June 29, 2026

Proportionate liability finally frees councils from carrying builders’ failures

Wooden house framing under construction in Fort Worth, TX during a cloudy day.

A sensible fix with one moving part

For decades New Zealand’s joint and several liability regime has left councils holding the bag whenever a builder went under and a defect surfaced. The Building Amendment Bill shifts that to proportionate liability, where each party answers only for its own share, and plugs the resulting gap by making warranties mandatory for all new residential buildings of three storeys and under and for renovations costing $100,000 or more that involve restricted building work.

The minimum cover is a one-year defects period and a 10-year structural warranty. It is a coherent piece of policy. But it rests entirely on a market that, right now, barely exists.

The voluntary system already failed

The case for action is hard to argue with. Only 46% of new builds currently carry a defects warranty, and renovation uptake is lower still. MBIE puts the average cost of latent defects across new builds in 2025 at about $23,000 per house. When a builder liquidates, that bill currently lands on a council or a homeowner with no recourse.

The Cabinet paper was blunt that voluntary cover leaves people “exposed to financial hardship without recourse.” Against that, the price of a warranty looks modest: between $1,200 and $2,750 on a $500,000 build, or roughly 0.3% to 0.6% of the total build cost. Manageable. But only if competition keeps it there.

A two-provider market backed by one syndicate

Here is the fragility. As of late 2025, builders warranty insurance in New Zealand was sold by just two providers, both backed by a single Lloyd’s of London syndicate. The Insurance Council warned the ministry it “should not be assumed that Lloyd’s will be able to provide further capacity in the future, or even to maintain the current level.” That is not theoretical. Lloyd’s has already exited and re-entered the New Zealand market once.

The reasons offshore insurers stay away are well known. A 2018 MBIE analysis found private insurers reluctant to enter because of the small market, the difficulty of pricing risk without claims data, and the long-tail nature of cover, with annual costs of warranty-relevant building problems estimated at around $85 million. Too small, too uncertain.
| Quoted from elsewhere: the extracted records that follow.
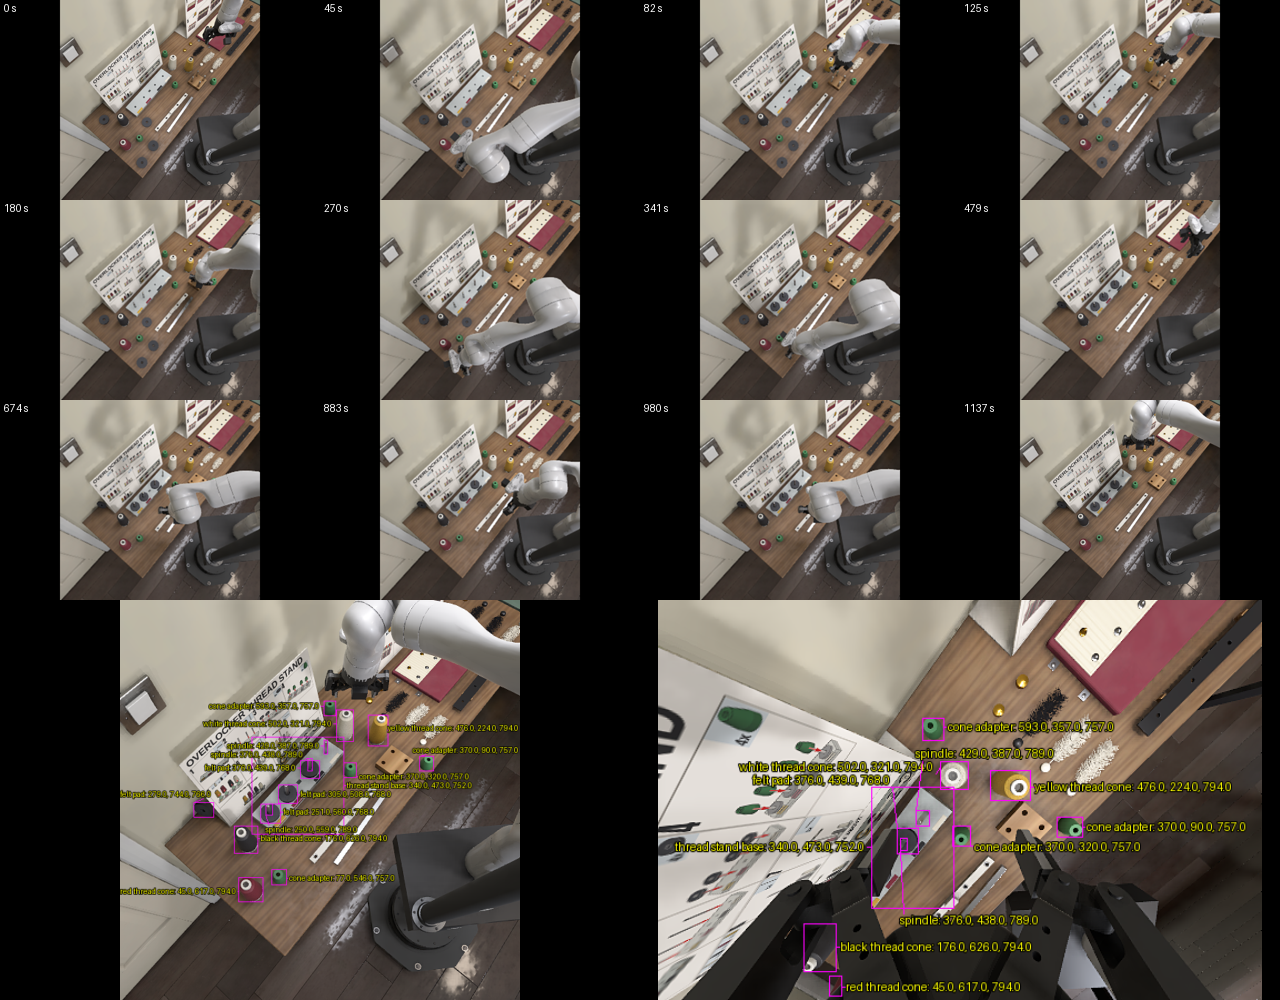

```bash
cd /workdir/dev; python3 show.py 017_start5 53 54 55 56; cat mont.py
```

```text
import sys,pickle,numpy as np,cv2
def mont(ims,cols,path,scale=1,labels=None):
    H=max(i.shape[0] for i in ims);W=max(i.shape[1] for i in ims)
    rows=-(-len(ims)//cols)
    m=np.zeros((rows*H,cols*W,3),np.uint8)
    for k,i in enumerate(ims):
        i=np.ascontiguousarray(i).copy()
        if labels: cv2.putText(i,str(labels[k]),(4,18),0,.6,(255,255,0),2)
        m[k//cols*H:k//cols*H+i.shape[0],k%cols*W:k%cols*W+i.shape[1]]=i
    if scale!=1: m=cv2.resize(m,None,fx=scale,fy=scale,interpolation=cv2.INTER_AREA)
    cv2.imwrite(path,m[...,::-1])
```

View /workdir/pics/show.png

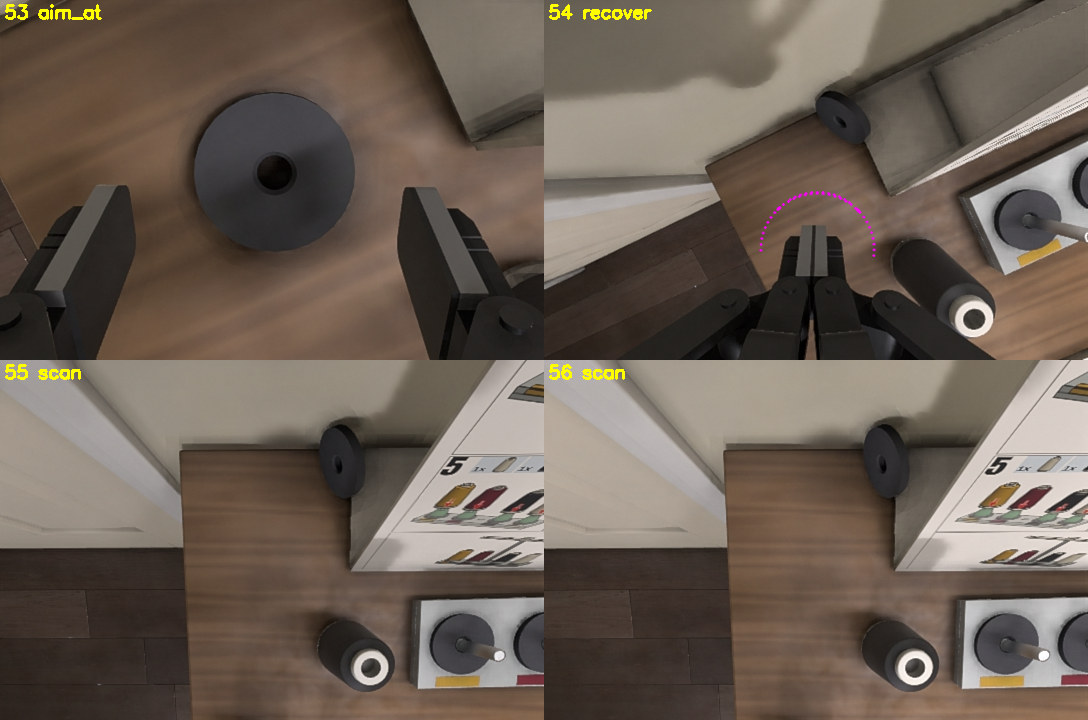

The mandate is already pulling capital in

This is where the news turns genuinely positive. A compulsory market is a guaranteed market, and that changes the maths. The NZ Herald reports that insurers and warranty providers are now actively eyeing entry into New Zealand precisely because the mandate creates defined, guaranteed demand. The policy is doing what it was designed to do before it has even passed.

Building and Construction Minister Chris Penk earlier called it “a chicken and egg situation, as everyone needed the comfort and certainty before they were willing to step up.” The mandate supplies the certainty.

The escape hatch that undercuts the promise

The catch is the suspension clause. Cabinet gave itself the power to suspend the mandatory requirement if cover is not widely available or affordable, for up to two years and extendable for another two. A potential four-year window with no mandatory cover, while proportionate liability still applies. If a builder fails in that gap, the homeowner can be left carrying the loss, which is the precise outcome the reform claims to prevent.

What builders should do now

The industry is split. Master Builders backs the framework but insists every provider, new or existing, meets identical solvency standards to avoid “the problem of the empty chair.” Treasury preferred an opt-out model, warning of higher costs and reduced supply, and was overruled. BusinessDesk found the wider sector divided over cost and capacity.

For builders and developers the practical line is clear. Price the warranty in now, because 0.3% to 0.6% is real money on every quote. Watch the entrants closely, because whether premiums sit at the bottom or top of that range depends entirely on how many insurers actually write cover. The reform’s design is sound. Its credibility rests on competition arriving, and on the Government resisting the temptation to pull the escape hatch if it does not.